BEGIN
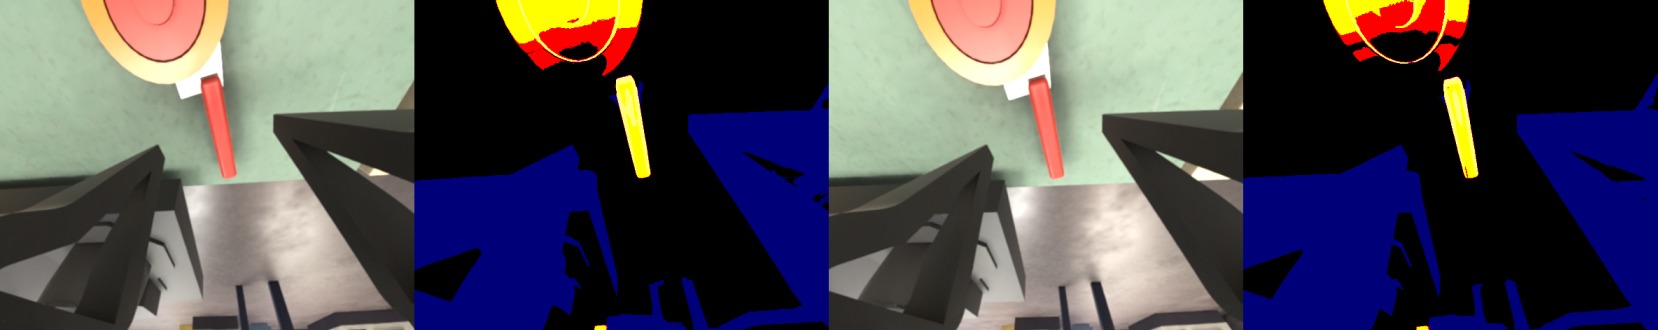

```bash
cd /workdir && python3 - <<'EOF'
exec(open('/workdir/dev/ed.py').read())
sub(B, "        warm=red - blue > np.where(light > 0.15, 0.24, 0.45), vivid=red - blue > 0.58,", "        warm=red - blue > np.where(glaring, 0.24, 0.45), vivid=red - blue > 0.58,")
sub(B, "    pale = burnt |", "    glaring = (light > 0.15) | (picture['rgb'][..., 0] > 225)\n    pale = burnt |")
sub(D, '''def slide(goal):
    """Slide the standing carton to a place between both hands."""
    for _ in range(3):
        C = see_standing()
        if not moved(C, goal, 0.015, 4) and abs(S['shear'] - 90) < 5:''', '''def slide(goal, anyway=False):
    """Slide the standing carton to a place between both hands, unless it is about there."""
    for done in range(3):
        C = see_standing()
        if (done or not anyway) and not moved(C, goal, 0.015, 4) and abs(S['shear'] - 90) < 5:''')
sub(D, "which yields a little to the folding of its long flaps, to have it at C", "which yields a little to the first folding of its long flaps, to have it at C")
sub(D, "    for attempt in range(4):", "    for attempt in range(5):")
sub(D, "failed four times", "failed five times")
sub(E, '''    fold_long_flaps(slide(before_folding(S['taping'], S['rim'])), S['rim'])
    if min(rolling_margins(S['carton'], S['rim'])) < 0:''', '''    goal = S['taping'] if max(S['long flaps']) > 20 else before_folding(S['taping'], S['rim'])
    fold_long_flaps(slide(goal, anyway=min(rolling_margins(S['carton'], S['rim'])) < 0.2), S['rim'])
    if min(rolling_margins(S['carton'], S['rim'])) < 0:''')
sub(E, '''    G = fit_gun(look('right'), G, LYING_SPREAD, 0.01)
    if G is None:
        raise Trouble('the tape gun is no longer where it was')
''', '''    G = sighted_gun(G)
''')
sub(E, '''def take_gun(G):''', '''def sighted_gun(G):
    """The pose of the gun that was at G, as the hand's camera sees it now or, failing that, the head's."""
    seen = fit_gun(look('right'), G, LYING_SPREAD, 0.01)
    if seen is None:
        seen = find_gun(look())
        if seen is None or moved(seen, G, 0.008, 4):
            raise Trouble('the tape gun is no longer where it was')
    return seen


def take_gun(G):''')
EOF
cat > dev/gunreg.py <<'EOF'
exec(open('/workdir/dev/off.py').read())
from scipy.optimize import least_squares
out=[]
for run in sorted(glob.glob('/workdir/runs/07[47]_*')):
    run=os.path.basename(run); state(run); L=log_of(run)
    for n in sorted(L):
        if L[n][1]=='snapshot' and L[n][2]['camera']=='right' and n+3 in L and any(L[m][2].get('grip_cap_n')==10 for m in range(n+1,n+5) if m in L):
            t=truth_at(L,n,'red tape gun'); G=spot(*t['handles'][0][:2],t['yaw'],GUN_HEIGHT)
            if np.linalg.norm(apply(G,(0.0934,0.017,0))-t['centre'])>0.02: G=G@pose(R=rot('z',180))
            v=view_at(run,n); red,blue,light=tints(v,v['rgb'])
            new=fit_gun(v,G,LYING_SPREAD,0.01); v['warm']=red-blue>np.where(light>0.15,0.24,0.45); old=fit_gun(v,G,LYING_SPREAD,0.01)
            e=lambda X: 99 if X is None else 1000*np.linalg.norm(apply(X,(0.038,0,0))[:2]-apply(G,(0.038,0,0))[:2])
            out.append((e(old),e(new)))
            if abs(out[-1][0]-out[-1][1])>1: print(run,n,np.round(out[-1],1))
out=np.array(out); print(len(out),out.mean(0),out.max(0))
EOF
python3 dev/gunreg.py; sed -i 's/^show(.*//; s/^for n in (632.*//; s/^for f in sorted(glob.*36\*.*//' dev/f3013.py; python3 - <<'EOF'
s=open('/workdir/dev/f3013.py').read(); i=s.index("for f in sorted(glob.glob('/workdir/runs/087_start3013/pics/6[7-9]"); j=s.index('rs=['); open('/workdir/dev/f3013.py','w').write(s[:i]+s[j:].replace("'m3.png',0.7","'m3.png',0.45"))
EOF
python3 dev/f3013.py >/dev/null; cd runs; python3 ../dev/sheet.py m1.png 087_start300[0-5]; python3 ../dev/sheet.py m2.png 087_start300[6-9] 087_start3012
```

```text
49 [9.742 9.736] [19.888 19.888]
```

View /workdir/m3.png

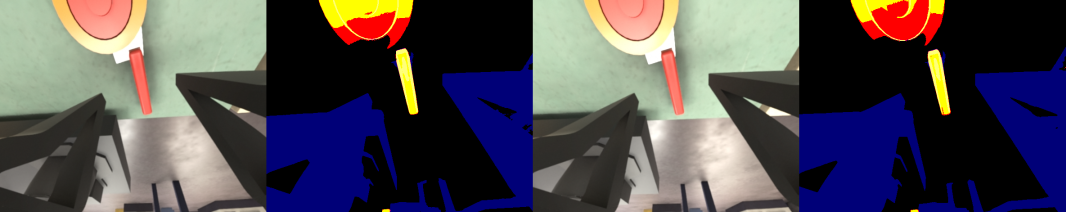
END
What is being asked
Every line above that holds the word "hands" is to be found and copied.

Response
    """Slide the standing carton to a place between both hands."""
    """Slide the standing carton to a place between both hands, unless it is about there."""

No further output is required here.